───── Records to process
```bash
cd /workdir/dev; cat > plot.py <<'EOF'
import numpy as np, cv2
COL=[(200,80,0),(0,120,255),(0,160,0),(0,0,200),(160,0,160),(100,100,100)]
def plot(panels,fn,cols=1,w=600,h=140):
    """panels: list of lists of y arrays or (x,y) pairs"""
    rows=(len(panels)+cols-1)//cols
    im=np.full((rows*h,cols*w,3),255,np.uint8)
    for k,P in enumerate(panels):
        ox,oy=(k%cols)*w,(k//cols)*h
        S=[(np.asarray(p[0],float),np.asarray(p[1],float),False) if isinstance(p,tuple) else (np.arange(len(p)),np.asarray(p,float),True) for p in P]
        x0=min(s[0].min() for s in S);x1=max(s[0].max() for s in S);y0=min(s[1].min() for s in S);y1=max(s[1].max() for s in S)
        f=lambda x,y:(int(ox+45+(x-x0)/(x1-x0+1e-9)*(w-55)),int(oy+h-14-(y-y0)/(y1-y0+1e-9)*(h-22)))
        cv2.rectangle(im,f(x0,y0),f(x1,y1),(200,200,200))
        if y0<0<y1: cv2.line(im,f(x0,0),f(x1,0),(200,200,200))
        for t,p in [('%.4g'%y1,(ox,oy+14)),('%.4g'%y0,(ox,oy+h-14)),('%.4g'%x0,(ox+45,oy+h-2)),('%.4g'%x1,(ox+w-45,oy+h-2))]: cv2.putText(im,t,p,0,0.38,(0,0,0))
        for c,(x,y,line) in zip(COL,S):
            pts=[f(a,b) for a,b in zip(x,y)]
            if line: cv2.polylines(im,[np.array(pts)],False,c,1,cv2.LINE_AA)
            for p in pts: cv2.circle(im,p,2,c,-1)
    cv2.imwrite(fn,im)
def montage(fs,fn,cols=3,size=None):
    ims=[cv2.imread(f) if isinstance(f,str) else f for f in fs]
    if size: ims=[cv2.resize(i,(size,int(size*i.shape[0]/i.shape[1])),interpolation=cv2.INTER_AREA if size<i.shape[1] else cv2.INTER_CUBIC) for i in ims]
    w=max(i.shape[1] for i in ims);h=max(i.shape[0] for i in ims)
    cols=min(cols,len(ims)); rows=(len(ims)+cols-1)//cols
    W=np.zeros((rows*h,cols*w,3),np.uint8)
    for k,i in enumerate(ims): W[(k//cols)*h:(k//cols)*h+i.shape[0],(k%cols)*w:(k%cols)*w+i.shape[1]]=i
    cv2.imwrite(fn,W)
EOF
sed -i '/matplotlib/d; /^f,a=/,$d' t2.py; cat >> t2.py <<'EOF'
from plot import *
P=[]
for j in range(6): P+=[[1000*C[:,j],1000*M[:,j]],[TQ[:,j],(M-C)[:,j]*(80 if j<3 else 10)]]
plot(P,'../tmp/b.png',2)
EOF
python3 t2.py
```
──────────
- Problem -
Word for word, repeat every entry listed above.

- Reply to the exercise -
```bash
cd /workdir/dev; cat > plot.py <<'EOF'
import numpy as np, cv2
COL=[(200,80,0),(0,120,255),(0,160,0),(0,0,200),(160,0,160),(100,100,100)]
def plot(panels,fn,cols=1,w=600,h=140):
    """panels: list of lists of y arrays or (x,y) pairs"""
    rows=(len(panels)+cols-1)//cols
    im=np.full((rows*h,cols*w,3),255,np.uint8)
    for k,P in enumerate(panels):
        ox,oy=(k%cols)*w,(k//cols)*h
        S=[(np.asarray(p[0],float),np.asarray(p[1],float),False) if isinstance(p,tuple) else (np.arange(len(p)),np.asarray(p,float),True) for p in P]
        x0=min(s[0].min() for s in S);x1=max(s[0].max() for s in S);y0=min(s[1].min() for s in S);y1=max(s[1].max() for s in S)
        f=lambda x,y:(int(ox+45+(x-x0)/(x1-x0+1e-9)*(w-55)),int(oy+h-14-(y-y0)/(y1-y0+1e-9)*(h-22)))
        cv2.rectangle(im,f(x0,y0),f(x1,y1),(200,200,200))
        if y0<0<y1: cv2.line(im,f(x0,0),f(x1,0),(200,200,200))
        for t,p in [('%.4g'%y1,(ox,oy+14)),('%.4g'%y0,(ox,oy+h-14)),('%.4g'%x0,(ox+45,oy+h-2)),('%.4g'%x1,(ox+w-45,oy+h-2))]: cv2.putText(im,t,p,0,0.38,(0,0,0))
        for c,(x,y,line) in zip(COL,S):
            pts=[f(a,b) for a,b in zip(x,y)]
            if line: cv2.polylines(im,[np.array(pts)],False,c,1,cv2.LINE_AA)
            for p in pts: cv2.circle(im,p,2,c,-1)
    cv2.imwrite(fn,im)
def montage(fs,fn,cols=3,size=None):
    ims=[cv2.imread(f) if isinstance(f,str) else f for f in fs]
    if size: ims=[cv2.resize(i,(size,int(size*i.shape[0]/i.shape[1])),interpolation=cv2.INTER_AREA if size<i.shape[1] else cv2.INTER_CUBIC) for i in ims]
    w=max(i.shape[1] for i in ims);h=max(i.shape[0] for i in ims)
    cols=min(cols,len(ims)); rows=(len(ims)+cols-1)//cols
    W=np.zeros((rows*h,cols*w,3),np.uint8)
    for k,i in enumerate(ims): W[(k//cols)*h:(k//cols)*h+i.shape[0],(k%cols)*w:(k%cols)*w+i.shape[1]]=i
    cv2.imwrite(fn,W)
EOF
sed -i '/matplotlib/d; /^f,a=/,$d' t2.py; cat >> t2.py <<'EOF'
from plot import *
P=[]
for j in range(6): P+=[[1000*C[:,j],1000*M[:,j]],[TQ[:,j],(M-C)[:,j]*(80 if j<3 else 10)]]
plot(P,'../tmp/b.png',2)
EOF
python3 t2.py
```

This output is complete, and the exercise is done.